A recent experience in Taiwan really put this in perspective for me. I was visiting an indigenous Amis village so remote that we had to four-wheel up the side of a mountain to reach it. The tribe only accepts 30 visitors per day. Nor do they allow visitors to stay overnight, explaining that, as soon as they do, their home becomes a 24-hour place for tourism and no longer an active, living village.
At one point, one of the local guides was showing us a snare hidden in the foliage for catching wild chickens. After explaining how it worked, he stopped to say, very clearly, that this particular snare was just an example to show to visitors. Nowadays, everyone in the village raises domestic chickens as it’s much easier than trapping wild ones. For me, this was the ultimate form of cultural depth: the local guide did not have to tell us this truth, but he chose to level with us to show how his community really lives.
Where do you see well-intentioned travellers most often getting it wrong in East Asia and how can the industry do better?
A lot of travellers are using social media to plan their trips. This has the potential to be a great tool, but often it falls short and recommendations are unqualified, unresearched and even misleading.
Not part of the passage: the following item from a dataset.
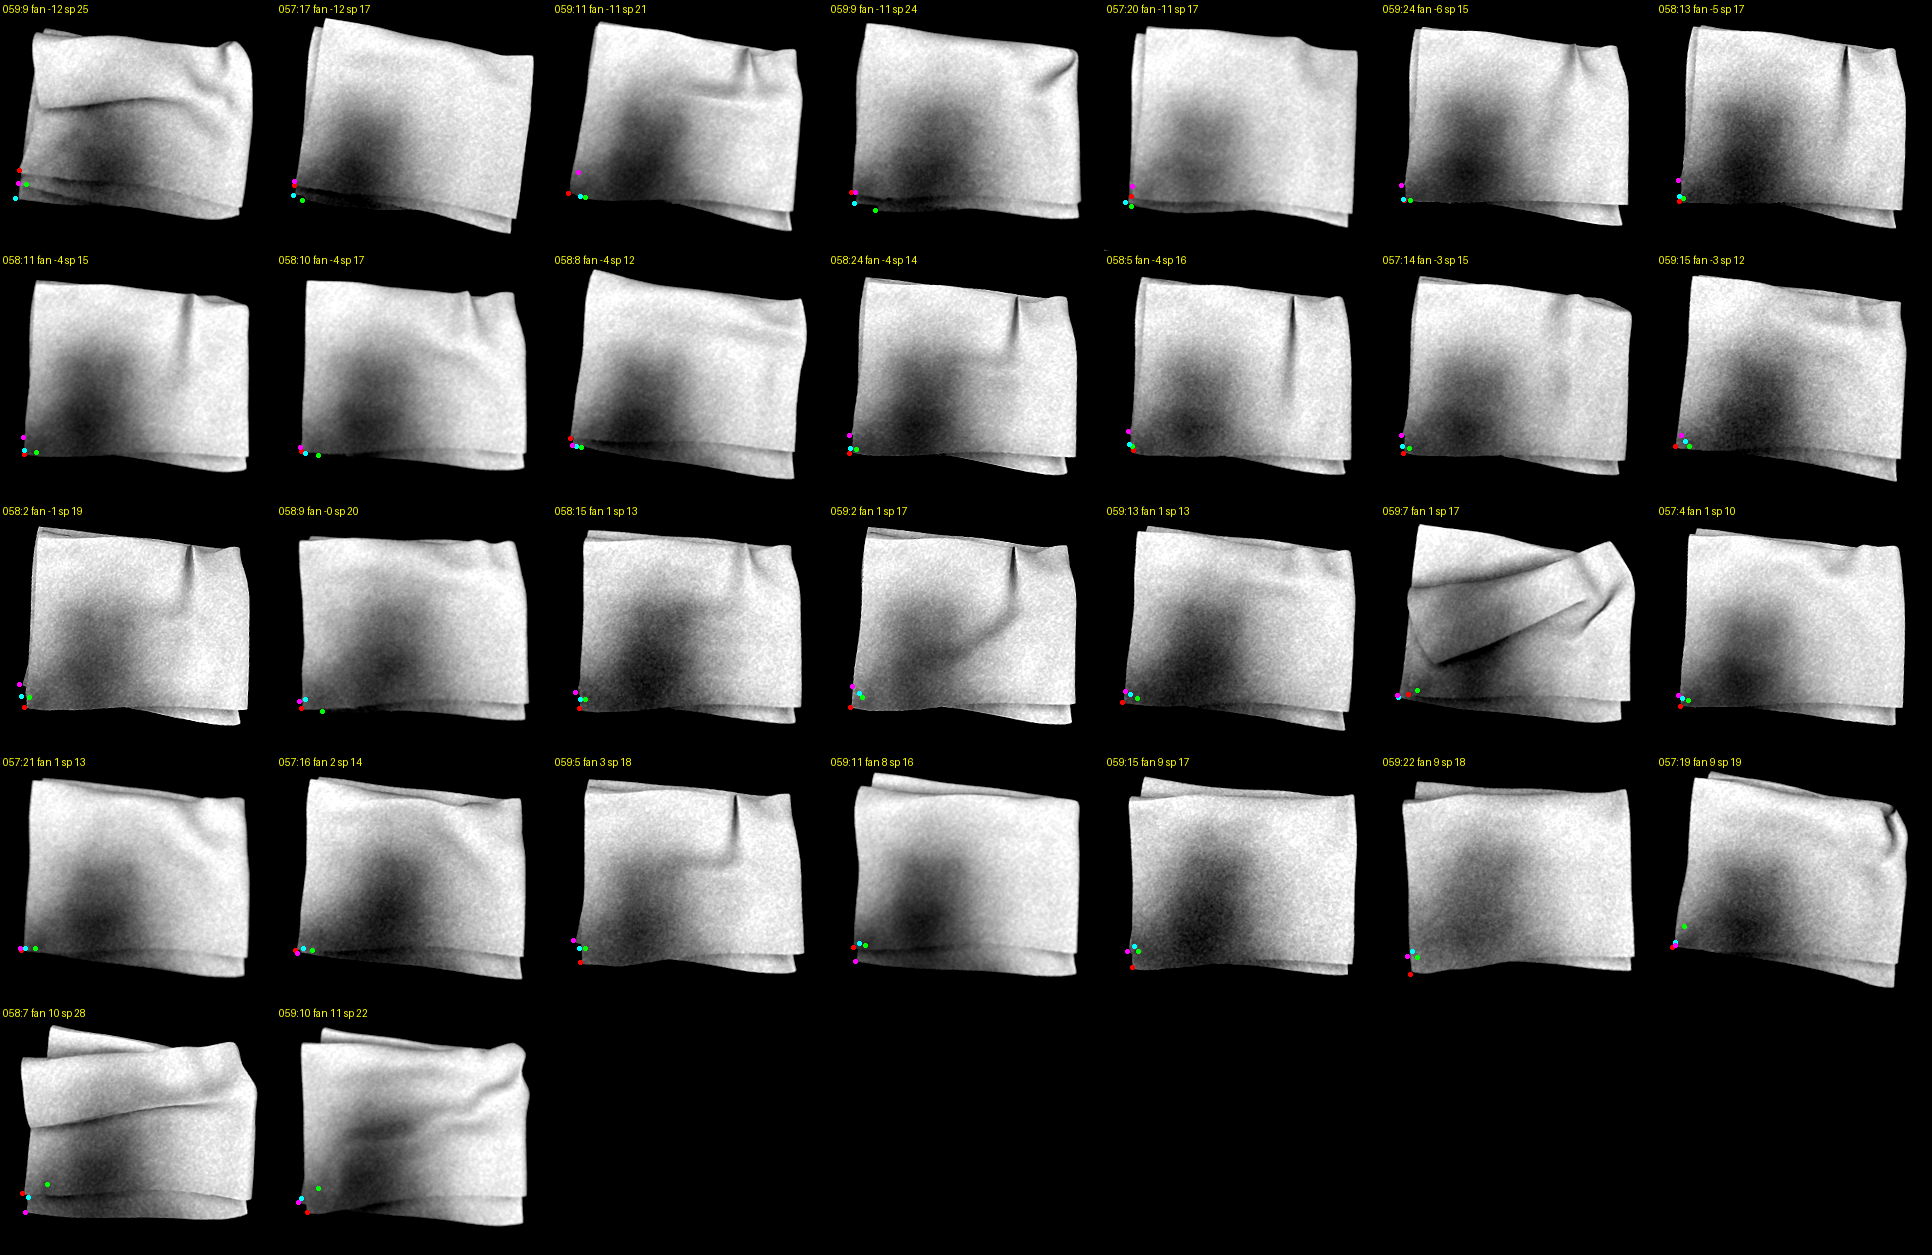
An example of this is Chongqing, a city in China which has blown up on social media in the last year or so. Someone at some point dubbed it the “cyberpunk city” and the name has stuck. The result is a huge increase of interest in Chongqing as a travel destination, with people asking specifically to see all the futuristic technology there. The issue here is that Chongqing isn’t one of China’s tech hubs like Shanghai or Shenzhen. Tech exists there, of course, as it does everywhere in China, but Chongqing is best known for incredibly spicy food, creative architecture adapted to the verticality of the city and being a main port on the Yangtze River. Almost all of this gets overlooked with crowds of people instead lining up to get the same Instagram shot at the most “cyberpunk” inspired spots in the city.
Personal perspective
What keeps you curious after more than a decade working in the region?
I’m a firm believer that with a traveller’s mindset there are always more places to explore, more people to meet and more things to learn. As long as you stay curious, there is always more to experience.
Quick fire
Mountains or coast? Both (which is why you should go to Taiwan).
Sunrise hike or late-night street food? Sunset hike and street breakfast.
One place in Taiwan you never tire of returning to? The breakfast shops.
Coffee before adventure – essential or optional? Coffee before everything, always.
Favourite way to get around: on foot, by bike or by motorbike? On foot.
A sound that instantly reminds you of East Asia? Fleur de lis. IYKYK 😉
Street market or remote trail? Remote trail.
Something you always carry in your backpack? A headlamp.
A moment in nature that stopped you in your tracks? Swimming alongside the highly venomous banded sea krait in Taiwan.